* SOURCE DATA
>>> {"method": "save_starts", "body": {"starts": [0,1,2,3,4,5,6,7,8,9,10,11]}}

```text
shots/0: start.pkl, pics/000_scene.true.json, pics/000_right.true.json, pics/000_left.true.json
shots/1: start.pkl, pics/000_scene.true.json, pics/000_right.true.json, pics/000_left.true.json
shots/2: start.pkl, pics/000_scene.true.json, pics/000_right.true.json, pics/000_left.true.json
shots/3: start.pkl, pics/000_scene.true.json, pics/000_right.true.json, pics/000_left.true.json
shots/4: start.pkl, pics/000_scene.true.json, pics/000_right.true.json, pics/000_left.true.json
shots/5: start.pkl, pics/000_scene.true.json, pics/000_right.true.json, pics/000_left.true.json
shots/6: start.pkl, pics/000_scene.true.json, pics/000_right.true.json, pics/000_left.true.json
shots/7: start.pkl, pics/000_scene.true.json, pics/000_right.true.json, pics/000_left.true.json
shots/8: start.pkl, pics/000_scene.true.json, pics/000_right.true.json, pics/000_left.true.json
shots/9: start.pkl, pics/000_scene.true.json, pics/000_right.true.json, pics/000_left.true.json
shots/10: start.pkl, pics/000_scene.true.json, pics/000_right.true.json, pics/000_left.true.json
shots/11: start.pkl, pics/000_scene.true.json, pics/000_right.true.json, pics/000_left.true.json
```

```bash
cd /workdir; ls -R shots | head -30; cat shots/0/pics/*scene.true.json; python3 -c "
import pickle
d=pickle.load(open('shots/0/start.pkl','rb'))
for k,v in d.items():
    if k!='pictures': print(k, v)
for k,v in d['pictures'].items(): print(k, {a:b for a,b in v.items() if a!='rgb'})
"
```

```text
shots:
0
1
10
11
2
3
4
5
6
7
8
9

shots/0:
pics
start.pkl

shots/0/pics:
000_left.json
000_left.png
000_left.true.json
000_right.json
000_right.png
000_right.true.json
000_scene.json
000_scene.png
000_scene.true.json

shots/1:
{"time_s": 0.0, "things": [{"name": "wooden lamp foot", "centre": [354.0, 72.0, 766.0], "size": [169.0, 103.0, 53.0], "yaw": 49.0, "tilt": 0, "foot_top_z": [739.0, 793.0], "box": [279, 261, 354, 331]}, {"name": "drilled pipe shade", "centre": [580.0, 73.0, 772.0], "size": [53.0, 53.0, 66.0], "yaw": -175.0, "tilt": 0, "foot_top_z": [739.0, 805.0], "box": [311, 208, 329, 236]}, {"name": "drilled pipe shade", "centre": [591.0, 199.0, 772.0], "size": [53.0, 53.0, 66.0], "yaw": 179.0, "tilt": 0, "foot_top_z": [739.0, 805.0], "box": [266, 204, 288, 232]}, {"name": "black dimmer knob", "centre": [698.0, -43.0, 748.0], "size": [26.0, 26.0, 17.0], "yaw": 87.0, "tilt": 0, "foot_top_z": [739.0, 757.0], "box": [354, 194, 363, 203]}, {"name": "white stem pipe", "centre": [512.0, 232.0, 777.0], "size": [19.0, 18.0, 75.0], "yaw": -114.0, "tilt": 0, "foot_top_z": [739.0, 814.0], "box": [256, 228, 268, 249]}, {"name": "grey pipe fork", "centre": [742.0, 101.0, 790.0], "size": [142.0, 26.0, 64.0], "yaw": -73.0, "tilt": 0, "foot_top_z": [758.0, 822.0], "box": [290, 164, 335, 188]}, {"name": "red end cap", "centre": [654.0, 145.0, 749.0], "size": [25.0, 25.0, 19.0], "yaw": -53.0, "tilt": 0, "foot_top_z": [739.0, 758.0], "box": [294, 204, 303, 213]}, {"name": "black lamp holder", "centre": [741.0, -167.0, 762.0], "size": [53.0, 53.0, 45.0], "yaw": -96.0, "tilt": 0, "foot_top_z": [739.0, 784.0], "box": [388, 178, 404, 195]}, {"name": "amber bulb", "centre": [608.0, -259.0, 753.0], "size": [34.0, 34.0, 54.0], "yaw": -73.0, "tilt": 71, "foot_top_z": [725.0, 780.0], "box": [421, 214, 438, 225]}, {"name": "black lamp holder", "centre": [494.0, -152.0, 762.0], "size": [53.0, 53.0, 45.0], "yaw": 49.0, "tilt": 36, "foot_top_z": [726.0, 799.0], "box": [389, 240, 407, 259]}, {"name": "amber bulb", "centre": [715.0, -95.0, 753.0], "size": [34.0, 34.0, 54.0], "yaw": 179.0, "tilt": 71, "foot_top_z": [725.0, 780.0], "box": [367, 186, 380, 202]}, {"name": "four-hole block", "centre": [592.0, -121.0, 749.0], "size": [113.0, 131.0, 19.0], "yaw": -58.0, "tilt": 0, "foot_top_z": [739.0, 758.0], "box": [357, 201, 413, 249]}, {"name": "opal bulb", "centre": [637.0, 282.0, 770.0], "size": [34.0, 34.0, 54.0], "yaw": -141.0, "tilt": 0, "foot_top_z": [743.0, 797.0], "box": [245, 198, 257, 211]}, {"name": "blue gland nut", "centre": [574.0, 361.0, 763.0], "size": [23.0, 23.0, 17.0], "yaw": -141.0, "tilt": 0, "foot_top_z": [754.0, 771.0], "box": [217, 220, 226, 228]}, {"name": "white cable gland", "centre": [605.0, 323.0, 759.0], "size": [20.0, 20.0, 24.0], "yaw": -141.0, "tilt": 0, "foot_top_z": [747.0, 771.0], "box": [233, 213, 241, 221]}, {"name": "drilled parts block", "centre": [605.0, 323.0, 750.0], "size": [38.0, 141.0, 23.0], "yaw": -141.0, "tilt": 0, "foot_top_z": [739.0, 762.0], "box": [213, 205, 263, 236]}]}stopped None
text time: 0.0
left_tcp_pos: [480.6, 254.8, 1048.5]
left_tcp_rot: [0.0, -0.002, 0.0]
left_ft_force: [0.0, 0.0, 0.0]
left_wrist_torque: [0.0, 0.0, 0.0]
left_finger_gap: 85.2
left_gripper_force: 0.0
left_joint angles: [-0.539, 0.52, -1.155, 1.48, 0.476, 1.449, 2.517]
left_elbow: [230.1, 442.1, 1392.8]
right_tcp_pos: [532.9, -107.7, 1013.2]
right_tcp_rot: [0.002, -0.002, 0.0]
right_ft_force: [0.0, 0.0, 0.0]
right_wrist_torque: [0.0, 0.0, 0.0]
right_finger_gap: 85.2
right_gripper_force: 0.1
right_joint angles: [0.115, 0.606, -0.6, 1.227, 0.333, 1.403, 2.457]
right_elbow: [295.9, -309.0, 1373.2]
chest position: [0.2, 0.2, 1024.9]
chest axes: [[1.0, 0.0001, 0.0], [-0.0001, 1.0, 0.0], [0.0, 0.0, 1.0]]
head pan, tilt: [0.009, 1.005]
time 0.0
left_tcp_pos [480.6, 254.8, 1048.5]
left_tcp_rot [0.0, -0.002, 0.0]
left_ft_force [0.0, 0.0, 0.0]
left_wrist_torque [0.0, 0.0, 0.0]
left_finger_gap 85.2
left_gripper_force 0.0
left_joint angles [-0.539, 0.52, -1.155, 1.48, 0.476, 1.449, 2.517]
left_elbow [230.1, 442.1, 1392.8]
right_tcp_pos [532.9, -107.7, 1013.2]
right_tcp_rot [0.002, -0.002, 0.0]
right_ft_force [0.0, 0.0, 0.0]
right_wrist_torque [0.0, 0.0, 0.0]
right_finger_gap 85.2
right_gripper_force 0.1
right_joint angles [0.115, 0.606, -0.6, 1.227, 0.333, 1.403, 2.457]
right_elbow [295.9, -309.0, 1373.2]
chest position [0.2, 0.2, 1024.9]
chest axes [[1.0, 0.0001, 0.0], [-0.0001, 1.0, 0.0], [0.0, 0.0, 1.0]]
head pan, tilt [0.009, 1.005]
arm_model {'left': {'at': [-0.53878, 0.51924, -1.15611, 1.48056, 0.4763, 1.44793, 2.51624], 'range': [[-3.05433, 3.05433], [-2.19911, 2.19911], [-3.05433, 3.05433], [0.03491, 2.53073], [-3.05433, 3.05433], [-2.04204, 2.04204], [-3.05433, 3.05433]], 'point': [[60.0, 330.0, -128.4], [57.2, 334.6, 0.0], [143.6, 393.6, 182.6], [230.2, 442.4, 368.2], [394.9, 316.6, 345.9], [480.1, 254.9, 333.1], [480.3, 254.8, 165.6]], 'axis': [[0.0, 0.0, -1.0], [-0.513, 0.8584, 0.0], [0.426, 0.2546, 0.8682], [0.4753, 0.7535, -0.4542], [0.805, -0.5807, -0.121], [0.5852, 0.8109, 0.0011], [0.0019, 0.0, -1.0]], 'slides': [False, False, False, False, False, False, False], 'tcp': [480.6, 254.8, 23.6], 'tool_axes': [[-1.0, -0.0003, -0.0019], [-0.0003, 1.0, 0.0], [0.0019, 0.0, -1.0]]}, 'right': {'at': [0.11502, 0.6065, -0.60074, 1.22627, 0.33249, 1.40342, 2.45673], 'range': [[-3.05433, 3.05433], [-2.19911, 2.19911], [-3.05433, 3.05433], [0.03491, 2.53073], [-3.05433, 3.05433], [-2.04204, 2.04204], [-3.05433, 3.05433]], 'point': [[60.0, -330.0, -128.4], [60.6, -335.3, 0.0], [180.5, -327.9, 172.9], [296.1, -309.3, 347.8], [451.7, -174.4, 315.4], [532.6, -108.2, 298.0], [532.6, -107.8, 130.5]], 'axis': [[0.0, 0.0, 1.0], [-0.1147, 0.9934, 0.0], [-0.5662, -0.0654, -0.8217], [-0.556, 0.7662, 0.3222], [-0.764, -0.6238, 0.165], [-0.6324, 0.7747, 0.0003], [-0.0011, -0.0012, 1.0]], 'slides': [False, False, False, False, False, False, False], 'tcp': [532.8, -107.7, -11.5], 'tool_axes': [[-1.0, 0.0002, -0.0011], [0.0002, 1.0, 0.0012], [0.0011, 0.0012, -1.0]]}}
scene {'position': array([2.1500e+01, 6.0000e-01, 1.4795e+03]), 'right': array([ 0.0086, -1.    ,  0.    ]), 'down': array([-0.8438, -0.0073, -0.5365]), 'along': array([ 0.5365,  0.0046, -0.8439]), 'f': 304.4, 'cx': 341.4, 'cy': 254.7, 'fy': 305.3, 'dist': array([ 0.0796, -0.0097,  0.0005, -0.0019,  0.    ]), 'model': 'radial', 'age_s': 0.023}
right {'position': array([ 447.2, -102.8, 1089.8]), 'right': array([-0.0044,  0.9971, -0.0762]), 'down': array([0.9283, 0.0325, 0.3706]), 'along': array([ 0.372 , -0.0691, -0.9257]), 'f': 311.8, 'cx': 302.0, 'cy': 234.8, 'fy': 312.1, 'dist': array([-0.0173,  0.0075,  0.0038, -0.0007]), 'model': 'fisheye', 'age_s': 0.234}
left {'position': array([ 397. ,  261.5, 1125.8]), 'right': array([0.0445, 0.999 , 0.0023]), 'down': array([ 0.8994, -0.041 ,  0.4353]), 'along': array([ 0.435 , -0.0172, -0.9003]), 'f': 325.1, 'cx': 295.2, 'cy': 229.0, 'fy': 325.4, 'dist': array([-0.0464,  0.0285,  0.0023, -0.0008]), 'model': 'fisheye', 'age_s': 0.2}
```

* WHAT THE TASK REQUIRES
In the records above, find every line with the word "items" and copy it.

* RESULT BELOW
for k,v in d.items():
for k,v in d['pictures'].items(): print(k, {a:b for a,b in v.items() if a!='rgb'})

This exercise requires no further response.